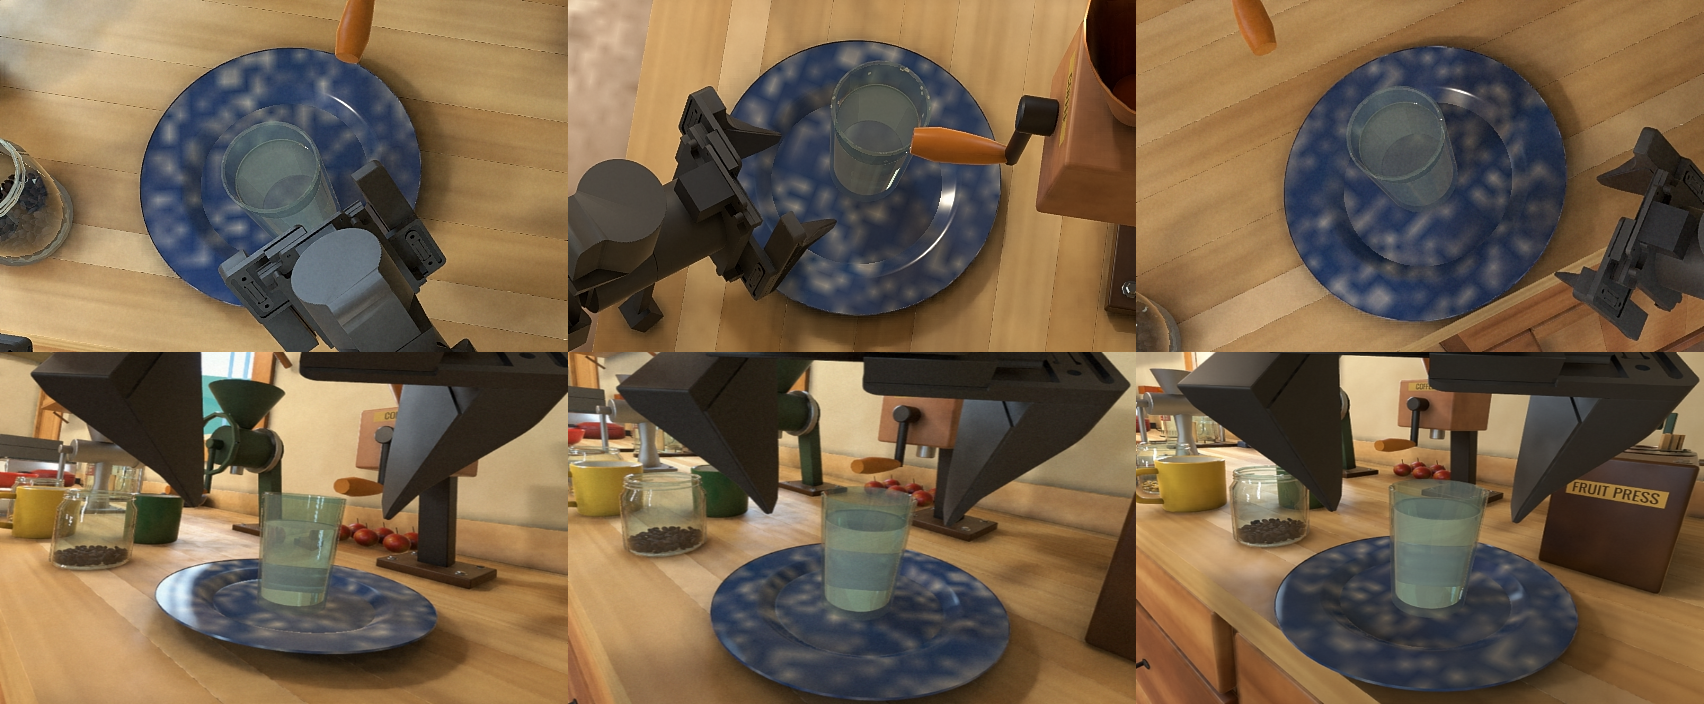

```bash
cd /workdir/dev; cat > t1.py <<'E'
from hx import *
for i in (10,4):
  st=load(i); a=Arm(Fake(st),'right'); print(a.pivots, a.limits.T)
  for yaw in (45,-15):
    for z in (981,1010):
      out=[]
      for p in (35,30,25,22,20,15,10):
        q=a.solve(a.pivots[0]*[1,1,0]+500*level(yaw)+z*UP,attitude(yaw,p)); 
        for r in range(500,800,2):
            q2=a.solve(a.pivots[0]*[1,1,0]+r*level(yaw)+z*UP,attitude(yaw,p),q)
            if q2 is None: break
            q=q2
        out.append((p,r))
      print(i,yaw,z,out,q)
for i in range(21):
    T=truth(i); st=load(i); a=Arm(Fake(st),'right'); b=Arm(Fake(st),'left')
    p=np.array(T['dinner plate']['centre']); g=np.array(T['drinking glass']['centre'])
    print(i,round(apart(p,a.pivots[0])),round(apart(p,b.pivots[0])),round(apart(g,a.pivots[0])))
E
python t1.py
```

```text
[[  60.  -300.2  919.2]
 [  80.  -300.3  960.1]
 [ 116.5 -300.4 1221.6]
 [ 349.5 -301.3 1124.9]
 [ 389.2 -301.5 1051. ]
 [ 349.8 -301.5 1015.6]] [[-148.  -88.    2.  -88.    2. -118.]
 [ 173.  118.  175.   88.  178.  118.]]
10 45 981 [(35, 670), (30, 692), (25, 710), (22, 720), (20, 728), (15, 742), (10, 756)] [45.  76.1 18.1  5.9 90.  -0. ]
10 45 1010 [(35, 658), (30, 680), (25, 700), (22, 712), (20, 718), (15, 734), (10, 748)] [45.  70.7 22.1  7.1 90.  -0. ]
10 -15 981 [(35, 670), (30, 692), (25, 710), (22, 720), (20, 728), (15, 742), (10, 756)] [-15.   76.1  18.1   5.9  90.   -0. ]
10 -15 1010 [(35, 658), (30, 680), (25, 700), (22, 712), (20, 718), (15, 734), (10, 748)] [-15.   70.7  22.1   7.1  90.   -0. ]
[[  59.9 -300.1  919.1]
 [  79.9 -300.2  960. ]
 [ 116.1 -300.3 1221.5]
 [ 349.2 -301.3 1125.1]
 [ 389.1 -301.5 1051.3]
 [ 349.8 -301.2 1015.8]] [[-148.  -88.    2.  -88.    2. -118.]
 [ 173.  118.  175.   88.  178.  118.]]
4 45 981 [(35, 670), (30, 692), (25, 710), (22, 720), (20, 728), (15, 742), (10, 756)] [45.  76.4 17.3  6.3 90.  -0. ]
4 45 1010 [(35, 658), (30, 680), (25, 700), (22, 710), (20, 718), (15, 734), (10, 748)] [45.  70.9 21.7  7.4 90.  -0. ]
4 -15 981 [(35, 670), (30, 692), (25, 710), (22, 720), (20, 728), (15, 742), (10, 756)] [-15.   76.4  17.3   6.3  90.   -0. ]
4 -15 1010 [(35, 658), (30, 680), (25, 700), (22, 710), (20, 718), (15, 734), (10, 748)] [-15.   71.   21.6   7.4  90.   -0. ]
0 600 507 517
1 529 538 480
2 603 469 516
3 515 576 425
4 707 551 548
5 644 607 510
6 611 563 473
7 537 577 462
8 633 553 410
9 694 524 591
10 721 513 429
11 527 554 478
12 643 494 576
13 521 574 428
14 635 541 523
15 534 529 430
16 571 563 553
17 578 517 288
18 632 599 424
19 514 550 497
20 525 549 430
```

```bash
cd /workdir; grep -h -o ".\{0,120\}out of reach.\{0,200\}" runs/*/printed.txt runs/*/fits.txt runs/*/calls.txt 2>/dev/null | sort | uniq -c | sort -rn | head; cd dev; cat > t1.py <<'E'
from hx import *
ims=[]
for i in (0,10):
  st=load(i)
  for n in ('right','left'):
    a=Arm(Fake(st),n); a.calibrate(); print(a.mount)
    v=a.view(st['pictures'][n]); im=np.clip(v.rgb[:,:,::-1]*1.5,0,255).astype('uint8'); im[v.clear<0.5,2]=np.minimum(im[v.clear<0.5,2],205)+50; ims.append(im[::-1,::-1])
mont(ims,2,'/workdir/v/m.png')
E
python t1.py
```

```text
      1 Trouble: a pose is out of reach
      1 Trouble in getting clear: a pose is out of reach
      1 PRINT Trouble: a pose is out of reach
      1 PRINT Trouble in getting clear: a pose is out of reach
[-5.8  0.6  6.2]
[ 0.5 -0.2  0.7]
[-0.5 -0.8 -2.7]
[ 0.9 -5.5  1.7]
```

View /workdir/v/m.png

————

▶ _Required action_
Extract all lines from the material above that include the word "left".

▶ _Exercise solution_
    T=truth(i); st=load(i); a=Arm(Fake(st),'right'); b=Arm(Fake(st),'left')
  for n in ('right','left'):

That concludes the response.